When I got to Tony Momoh’s office, he told me he was opposed to my appointment. When I got back to my house, many cars were parked because my sack in Guardian generated so many feelings. There was jubilation in my house when I arrived because Daily Times was big. I was earning the same amount as Ernest Shonekan earned as the Managing Director of UAC.
At the time you left Daily Times, you were in your early 40s. You went ahead to achieve success with Tanus Communications. That is quite amazing, especially when people with such experiences either go into obscurity or retire into penury. How were you able to achieve that?
It was tough. Our turnover when I started printing books for state governments was massive. I do a lot of printing jobs for state governments and agencies. We are still in business. I told myself I was going to start a company and nobody was going to fire me again. The Tanus story is in my book.

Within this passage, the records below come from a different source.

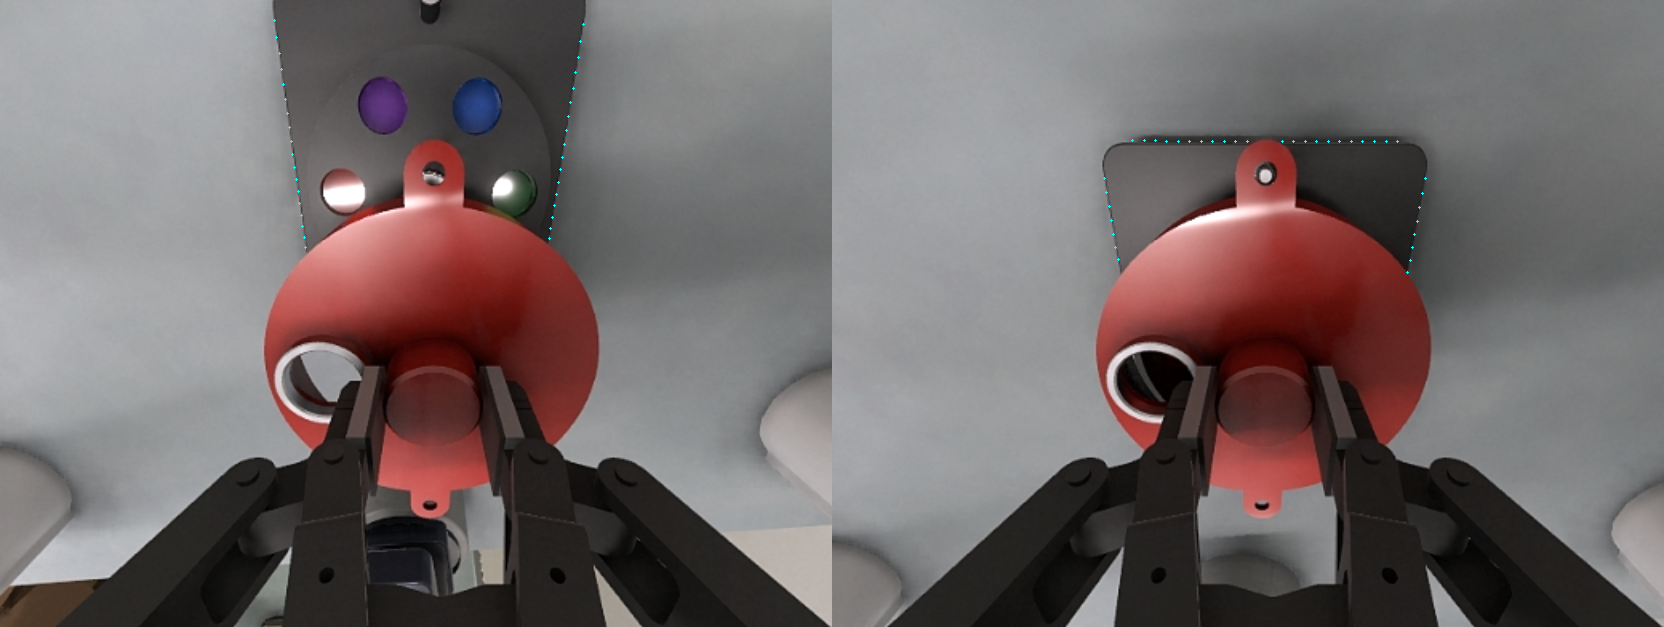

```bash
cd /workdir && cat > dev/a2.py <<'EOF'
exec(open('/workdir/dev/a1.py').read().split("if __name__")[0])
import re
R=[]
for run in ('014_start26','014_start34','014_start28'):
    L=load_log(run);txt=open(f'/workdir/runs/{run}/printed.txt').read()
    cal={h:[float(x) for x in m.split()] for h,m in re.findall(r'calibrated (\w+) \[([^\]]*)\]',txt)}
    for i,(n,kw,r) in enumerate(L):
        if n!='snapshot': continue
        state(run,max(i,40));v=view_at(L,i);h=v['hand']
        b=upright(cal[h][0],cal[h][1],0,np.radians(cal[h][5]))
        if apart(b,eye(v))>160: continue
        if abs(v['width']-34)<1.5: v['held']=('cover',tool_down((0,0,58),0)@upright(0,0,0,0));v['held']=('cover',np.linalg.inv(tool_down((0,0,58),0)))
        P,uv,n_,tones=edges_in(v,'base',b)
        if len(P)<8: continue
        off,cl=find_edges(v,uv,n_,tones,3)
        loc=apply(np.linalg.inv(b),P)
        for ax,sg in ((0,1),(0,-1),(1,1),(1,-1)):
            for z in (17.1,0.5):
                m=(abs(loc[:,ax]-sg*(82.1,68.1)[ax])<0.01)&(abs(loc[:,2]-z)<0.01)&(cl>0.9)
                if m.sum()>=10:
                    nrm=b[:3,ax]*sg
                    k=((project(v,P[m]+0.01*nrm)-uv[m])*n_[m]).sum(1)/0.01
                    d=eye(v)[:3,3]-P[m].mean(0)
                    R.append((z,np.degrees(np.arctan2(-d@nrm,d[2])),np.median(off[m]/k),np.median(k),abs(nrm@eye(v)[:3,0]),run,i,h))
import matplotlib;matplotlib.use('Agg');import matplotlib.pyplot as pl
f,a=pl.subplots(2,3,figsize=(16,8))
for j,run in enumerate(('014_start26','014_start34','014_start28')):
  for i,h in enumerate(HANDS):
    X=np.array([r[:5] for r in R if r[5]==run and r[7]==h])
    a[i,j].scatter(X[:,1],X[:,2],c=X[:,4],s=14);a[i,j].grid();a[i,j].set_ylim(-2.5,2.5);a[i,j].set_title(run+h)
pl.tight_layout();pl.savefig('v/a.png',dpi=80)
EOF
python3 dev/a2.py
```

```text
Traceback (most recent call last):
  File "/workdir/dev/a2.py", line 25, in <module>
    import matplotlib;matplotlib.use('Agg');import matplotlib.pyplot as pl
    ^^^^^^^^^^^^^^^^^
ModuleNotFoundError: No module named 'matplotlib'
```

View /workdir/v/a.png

I had people who turned their back on me. I had people like John Edozien, who I told I wanted to print his company’s calendars. He said he would give me the job and at the same time, I should become his media consultant. He said that was what I should be doing with my media background.
At that point, I said I would explore the world of media consultancy. From there, I became a consultant for Union Bank, AfriBank, and others. It goes back to what I had said about being nice to people. As Managing Director of Daily Times, I used my position to help people. Some of these people were victims of injustice.
And helping them turned out to be helpful to me when I left the Daily Times. I started printing calendars and diaries for companies, which was a big business at the time. The story here is that you must be nice to people.
It doesn’t cost anything to be nice because life is too short. I could have used the position to destroy lives. My business picked up quickly through the help I got from being nice to people. I also owe it to discipline. I don’t live above my means.